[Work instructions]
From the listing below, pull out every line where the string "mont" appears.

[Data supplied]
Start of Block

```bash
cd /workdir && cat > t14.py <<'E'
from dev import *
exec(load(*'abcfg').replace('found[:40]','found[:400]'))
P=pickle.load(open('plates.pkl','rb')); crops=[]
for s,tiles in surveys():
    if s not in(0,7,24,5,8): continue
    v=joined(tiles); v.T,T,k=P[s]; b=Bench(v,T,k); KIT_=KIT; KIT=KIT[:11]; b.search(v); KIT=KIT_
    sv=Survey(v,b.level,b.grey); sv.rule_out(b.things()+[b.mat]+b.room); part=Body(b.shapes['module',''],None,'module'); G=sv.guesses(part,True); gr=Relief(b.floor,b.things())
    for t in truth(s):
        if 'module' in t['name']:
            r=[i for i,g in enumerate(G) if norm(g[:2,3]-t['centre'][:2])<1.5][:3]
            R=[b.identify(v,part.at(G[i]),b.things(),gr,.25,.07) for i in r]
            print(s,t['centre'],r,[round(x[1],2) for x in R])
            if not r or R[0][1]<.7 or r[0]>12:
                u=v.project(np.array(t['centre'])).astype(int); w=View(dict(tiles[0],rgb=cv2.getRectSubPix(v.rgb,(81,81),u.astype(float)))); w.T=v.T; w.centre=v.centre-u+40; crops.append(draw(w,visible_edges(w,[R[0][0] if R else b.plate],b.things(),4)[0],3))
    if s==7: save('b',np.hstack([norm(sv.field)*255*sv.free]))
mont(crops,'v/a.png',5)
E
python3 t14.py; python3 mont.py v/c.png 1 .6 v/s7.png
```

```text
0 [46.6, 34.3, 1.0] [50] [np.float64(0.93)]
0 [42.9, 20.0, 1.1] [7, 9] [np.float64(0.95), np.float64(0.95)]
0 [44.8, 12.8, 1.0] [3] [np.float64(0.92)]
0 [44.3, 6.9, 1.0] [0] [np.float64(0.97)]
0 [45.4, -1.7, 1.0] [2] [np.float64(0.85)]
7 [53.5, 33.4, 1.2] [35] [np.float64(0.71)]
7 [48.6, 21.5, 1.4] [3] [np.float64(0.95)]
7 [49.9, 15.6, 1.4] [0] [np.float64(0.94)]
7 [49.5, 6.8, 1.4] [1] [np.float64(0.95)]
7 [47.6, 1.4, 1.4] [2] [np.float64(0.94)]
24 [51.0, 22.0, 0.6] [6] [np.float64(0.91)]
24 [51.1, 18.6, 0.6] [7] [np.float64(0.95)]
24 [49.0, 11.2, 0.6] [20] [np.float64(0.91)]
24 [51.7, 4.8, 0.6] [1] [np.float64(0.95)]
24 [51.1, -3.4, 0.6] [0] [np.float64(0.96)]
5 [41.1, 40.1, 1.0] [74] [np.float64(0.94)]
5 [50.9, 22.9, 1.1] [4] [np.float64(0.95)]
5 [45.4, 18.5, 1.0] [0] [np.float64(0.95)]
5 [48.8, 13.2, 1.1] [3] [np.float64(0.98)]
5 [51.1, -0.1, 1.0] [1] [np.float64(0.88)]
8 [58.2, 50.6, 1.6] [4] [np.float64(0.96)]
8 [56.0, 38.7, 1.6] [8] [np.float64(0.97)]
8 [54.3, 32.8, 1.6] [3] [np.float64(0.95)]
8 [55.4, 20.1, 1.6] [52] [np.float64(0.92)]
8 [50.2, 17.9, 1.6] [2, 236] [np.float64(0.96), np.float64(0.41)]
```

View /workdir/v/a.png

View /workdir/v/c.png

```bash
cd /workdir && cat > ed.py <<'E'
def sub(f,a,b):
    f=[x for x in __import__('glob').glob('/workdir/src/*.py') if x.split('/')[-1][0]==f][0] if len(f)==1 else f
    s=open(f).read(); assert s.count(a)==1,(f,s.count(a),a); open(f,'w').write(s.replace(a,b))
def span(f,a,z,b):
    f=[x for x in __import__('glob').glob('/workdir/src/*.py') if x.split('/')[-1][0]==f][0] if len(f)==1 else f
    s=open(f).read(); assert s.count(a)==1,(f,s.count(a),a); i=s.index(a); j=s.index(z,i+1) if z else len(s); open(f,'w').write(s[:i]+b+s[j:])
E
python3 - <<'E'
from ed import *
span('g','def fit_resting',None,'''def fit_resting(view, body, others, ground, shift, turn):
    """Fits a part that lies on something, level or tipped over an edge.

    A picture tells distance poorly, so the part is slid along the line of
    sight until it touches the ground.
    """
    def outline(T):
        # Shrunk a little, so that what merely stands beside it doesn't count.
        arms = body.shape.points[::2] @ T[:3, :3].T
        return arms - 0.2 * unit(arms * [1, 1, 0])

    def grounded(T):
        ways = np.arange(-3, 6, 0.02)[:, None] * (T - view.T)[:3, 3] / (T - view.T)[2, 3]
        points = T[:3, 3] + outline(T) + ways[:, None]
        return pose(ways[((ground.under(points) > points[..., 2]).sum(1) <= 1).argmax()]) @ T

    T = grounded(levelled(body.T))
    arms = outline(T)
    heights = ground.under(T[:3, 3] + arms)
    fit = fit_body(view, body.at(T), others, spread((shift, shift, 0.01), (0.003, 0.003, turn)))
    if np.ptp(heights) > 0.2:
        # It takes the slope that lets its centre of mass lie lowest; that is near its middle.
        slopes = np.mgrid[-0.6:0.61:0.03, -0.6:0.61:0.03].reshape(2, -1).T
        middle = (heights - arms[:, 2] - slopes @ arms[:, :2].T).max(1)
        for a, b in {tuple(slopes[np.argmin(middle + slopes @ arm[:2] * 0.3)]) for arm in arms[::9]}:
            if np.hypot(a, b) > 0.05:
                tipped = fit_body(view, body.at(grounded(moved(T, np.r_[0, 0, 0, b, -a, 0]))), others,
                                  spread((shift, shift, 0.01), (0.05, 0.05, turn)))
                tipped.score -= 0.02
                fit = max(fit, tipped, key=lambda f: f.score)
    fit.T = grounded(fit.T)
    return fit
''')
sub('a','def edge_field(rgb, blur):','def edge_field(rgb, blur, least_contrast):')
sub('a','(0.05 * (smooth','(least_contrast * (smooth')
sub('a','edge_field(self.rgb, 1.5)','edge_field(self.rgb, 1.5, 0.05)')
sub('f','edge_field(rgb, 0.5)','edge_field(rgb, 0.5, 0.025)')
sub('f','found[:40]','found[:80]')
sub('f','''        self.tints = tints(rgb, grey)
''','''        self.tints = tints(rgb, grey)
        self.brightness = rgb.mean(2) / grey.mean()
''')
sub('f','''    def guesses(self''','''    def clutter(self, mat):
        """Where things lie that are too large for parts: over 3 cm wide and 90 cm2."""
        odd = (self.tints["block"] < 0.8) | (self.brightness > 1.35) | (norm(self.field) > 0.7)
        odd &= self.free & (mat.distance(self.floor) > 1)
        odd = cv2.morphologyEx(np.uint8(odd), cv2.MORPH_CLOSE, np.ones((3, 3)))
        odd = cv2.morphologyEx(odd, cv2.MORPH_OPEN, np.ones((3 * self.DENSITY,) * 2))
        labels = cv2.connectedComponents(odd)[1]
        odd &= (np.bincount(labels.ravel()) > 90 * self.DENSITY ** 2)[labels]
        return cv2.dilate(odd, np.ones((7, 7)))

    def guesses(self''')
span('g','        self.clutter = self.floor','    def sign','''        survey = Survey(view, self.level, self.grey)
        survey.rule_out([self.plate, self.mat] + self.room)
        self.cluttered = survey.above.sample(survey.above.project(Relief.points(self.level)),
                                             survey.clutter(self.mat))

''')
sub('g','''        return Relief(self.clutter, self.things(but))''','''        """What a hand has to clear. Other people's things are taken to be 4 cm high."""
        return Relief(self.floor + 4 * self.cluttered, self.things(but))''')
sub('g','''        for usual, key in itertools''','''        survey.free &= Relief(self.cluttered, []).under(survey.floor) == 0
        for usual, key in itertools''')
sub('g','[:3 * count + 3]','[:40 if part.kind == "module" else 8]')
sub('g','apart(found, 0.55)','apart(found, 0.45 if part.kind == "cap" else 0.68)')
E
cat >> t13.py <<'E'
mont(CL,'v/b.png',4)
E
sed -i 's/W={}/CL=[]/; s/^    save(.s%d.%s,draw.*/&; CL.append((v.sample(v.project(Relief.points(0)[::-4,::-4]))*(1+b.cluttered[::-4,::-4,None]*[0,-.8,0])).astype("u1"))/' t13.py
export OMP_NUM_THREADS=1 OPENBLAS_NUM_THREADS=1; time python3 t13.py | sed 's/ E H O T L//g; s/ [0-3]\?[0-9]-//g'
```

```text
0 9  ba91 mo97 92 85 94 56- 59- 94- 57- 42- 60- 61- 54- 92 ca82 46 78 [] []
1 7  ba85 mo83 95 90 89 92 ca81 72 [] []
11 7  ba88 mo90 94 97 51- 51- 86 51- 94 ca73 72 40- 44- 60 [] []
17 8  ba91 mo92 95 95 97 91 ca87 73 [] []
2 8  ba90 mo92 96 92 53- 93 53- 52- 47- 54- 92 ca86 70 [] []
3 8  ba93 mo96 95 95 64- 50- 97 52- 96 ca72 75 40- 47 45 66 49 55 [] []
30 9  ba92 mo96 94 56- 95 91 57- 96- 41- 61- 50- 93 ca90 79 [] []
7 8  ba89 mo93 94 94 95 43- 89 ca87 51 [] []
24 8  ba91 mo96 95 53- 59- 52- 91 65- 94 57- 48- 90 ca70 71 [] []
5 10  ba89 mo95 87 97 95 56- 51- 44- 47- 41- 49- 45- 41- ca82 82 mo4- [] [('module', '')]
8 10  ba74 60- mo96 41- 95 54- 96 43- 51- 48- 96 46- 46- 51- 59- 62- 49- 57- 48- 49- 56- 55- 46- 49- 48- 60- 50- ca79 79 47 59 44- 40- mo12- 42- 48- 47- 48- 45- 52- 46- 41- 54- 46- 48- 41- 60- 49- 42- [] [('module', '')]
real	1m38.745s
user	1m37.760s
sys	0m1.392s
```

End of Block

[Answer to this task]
mont(crops,'v/a.png',5)
python3 t14.py; python3 mont.py v/c.png 1 .6 v/s7.png
mont(CL,'v/b.png',4)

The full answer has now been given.